Unless you typically make thousands of dollars when you try to monetize an online appearance, you will NOT make that money on Sessions. At least not for a long time. 

Westergren says some of the top "amateurs" on the app are making $500 an hour. While this seems more reasonable, this is also the same line they were selling when the app first launched. The vast majority of artists on the app probably make closer to $5-15 an hour streaming (assuming they get some bonus Love as Touring Artists from Sessions itself). 

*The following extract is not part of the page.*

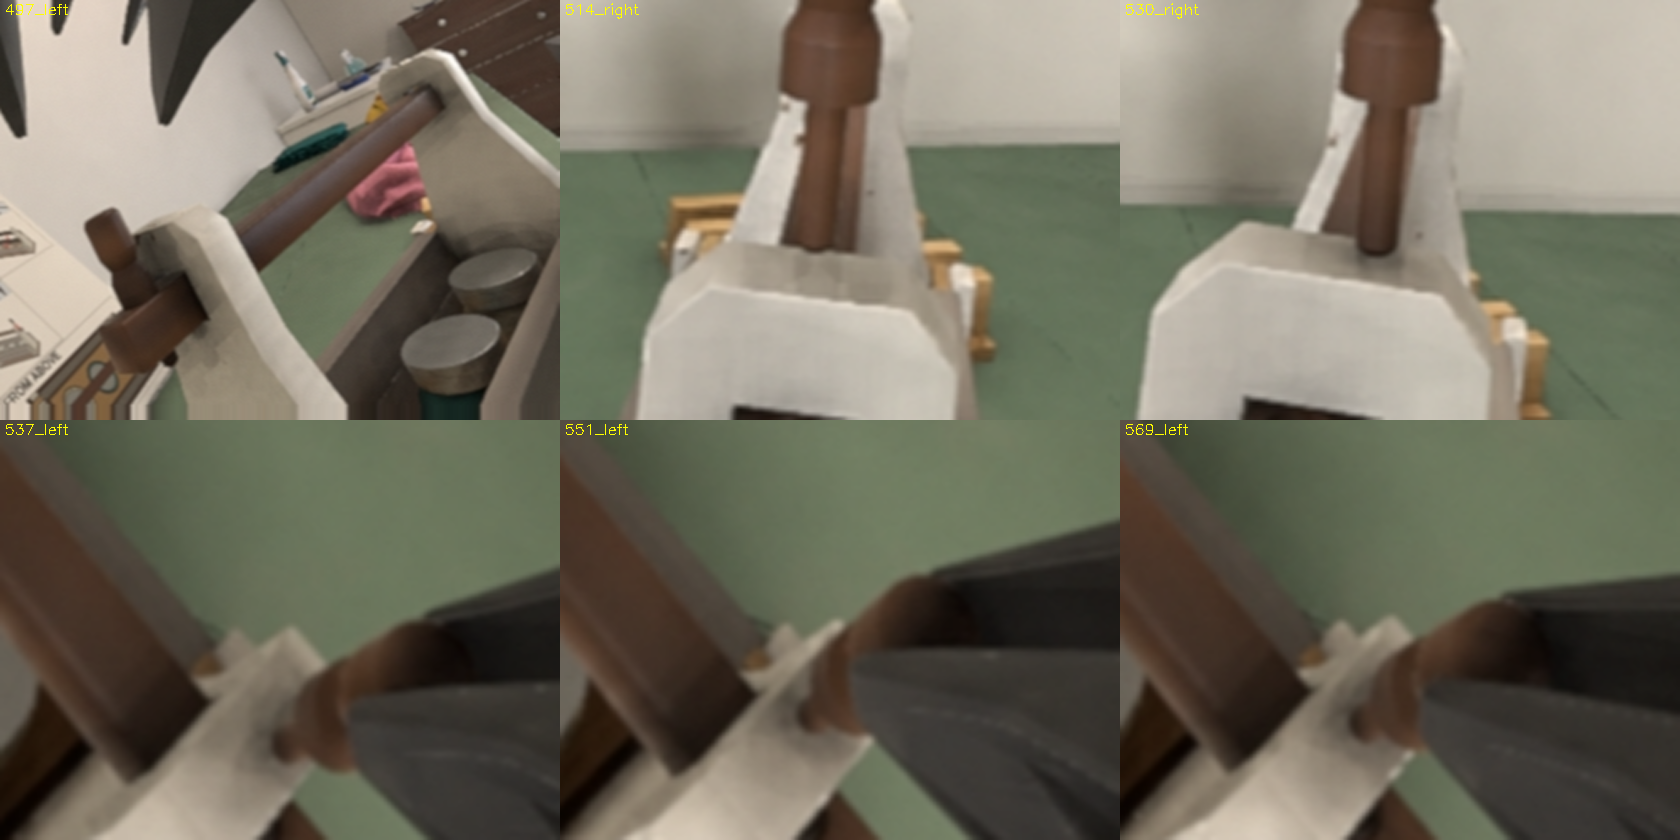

Westergren did share some really helpful thoughts on the livestreaming environment and how to be equitable to artists in the digital economy, though. It's worth reading the article to see what he said. Just, you know, separate the salesman stuff a bit and don't let your takeaway be "I can make hundreds of dollars an hour on Sessions right now??"

What Does This Mean For Me?

That depends. One takeaway is that Sessions doesn't seem to be going away, and that's a very good thing. Especially after Microsoft shut down Mixer. Musicians will need platforms like Sessions to compete with or provide an alternative to the bigger companies if they're ever really going to be able to diversify their online presence. 

Does that mean you should immediately start streaming on Sessions? Again, it depends. If you're not livestreaming anywhere right now and you want to get your feet wet, becoming a Touring Artist and putting your efforts into leading people to your Sessions streams could be a good start. It is decidedly less intimidating than Twitch, even if Twitch has a much bigger upside. 

But what it really comes down to is this: if you haven't bought into increasing your digital presence as an artist, you need to. Whether it's some place new like Sessions or some place tried and true. Your best opportunity to make money as an artist will almost always come from being seen by your fans. Sessions is one of many potential tools for that.